¿Qué es la HPLC?
La HPLC o cromatografía líquida de alta resolución es una técnica analítica para identificar y cuantificar sustancias en una solución. Puede aplicarse para medir la concentración de hidratos de carbono en alimentos y bebidas, pesticidas en aguas superficiales para análisis medioambientales o catecolaminas en orina con fines clínicos, por citar algunos ejemplos.
La UHPLC (U significa «ultra») se basa en el mismo principio, sólo que se aplican columnas cromatográficas más nuevas y eficaces. Las columnas de UHPLC se rellenan con partículas más pequeñas con un mejor rendimiento de separación. Debido a la estrechez de los canales entre las partículas pequeñas, la presión en dicho sistema es mayor. Por eso, a menudo se necesitan instrumentos especiales.
Un sistema HPLC con, a la izquierda, una bomba con botellas de fase móvil, un automuestreador y un detector (derecha).
¿Cómo funciona la HPLC?
Un sistema HPLC consta de una o varias bombas, un automuestreador, un detector y un software de adquisición de datos. En el corazón del sistema HPLC hay una columna cromatográfica, llena de partículas de fase estacionaria, donde tiene lugar la separación de las sustancias de una mezcla. Los instrumentos están conectados mediante tubos, denominados conductos de flujo. La(s) bomba(s) suministra(n) una solución portadora, o fase móvil, a través de la trayectoria de flujo del sistema. La muestra que se va a analizar se introduce en la vía de flujo mediante un automuestreador. Normalmente, el caudal en la mayoría de los HPLC está entre 0,05 – 2 mL/min. La presión en el sistema depende sobre todo del tamaño de las partículas de la fase estacionaria, de la longitud de la columna y del caudal. Las presiones típicas en HPLC son de 100 a 400 bares.
El principio de separación en HPLC se basa en la distribución del analito entre la fase estacionaria (columna llena de partículas) y la fase móvil (disolvente que fluye a través). En un sistema HPLC que funcione correctamente, el tiempo de permanencia en la columna es único para cada sustancia de la mezcla. Este «tiempo de retención» identifica la sustancia. En la cromatografía de fase inversa se utilizan partículas de fase estacionaria no polares. Como resultado, las sustancias menos polares tienen una interacción más fuerte y pasan más tiempo en la columna que las sustancias polares.
El detector mide continuamente la fase móvil que fluye a través de la célula de detección. Las sustancias que eluyen de la columna provocan una desviación de la señal, en forma de pico gaussiano. La señal se almacena y se analiza en un cromatograma mediante un software de adquisición de datos en un PC que está conectado al detector.
Configuración esquemática de HPLC, la válvula de inyección forma parte de un automuestreador.

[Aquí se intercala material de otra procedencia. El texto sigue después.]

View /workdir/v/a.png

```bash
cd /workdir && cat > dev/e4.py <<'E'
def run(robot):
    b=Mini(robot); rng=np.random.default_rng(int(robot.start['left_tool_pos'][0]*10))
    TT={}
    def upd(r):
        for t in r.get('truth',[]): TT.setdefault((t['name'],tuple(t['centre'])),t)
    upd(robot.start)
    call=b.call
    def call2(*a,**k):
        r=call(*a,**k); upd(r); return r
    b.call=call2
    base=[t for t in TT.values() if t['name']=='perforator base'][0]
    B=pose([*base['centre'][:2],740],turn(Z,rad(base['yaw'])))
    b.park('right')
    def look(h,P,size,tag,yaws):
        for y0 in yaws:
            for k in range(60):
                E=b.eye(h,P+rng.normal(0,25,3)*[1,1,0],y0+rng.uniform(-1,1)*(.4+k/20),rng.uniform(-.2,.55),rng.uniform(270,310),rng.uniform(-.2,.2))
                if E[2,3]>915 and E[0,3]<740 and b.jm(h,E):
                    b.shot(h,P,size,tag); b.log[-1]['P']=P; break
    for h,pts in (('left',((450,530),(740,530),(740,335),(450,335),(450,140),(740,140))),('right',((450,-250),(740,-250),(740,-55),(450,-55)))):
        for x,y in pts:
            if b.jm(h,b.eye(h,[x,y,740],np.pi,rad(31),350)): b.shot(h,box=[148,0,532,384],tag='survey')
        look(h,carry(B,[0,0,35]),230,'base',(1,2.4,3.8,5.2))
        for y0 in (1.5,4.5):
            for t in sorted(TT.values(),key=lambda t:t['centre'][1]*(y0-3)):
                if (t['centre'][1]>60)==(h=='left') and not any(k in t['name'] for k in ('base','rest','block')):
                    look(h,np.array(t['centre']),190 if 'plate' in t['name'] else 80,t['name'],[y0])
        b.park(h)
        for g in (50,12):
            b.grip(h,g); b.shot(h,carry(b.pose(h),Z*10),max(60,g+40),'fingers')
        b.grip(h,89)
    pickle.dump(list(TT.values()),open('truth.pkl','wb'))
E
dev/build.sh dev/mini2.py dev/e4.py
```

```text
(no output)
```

Tres instantáneas en el tiempo mientras una mezcla es transportada a través de una columna. Al principio (izquierda), no hay separación. Cuando el tapón de muestra se desplaza más abajo en el recorrido del flujo, las sustancias (∆ y ●) se separan.
¿Qué es un cromatograma?
Un cromatograma es un gráfico que contiene los datos recogidos de un detector de HPLC por el software de adquisición de datos. Los datos se almacenan en un archivo, que contiene la señal y el tiempo de retención de una corrida cromatográfica. A menudo se obtienen en una secuencia un montón de cromatogramas que contienen los análisis de las muestras y los patrones para la calibración. Esta información se utiliza para la identificación y cuantificación, el objetivo último del análisis. Utilizando patrones de calibración, la altura de la señal se relaciona con la concentración y el tiempo de retención identifica una sustancia en muestras desconocidas.
Debe tenerse cuidado de que el pico medido en el cromatograma de la muestra no coeluya con otras sustancias con el mismo tiempo de retención. Esta y otras comprobaciones forman parte de la validación de un ensayo.
Cromatograma con patrones de calibración de varios neurotransmisores.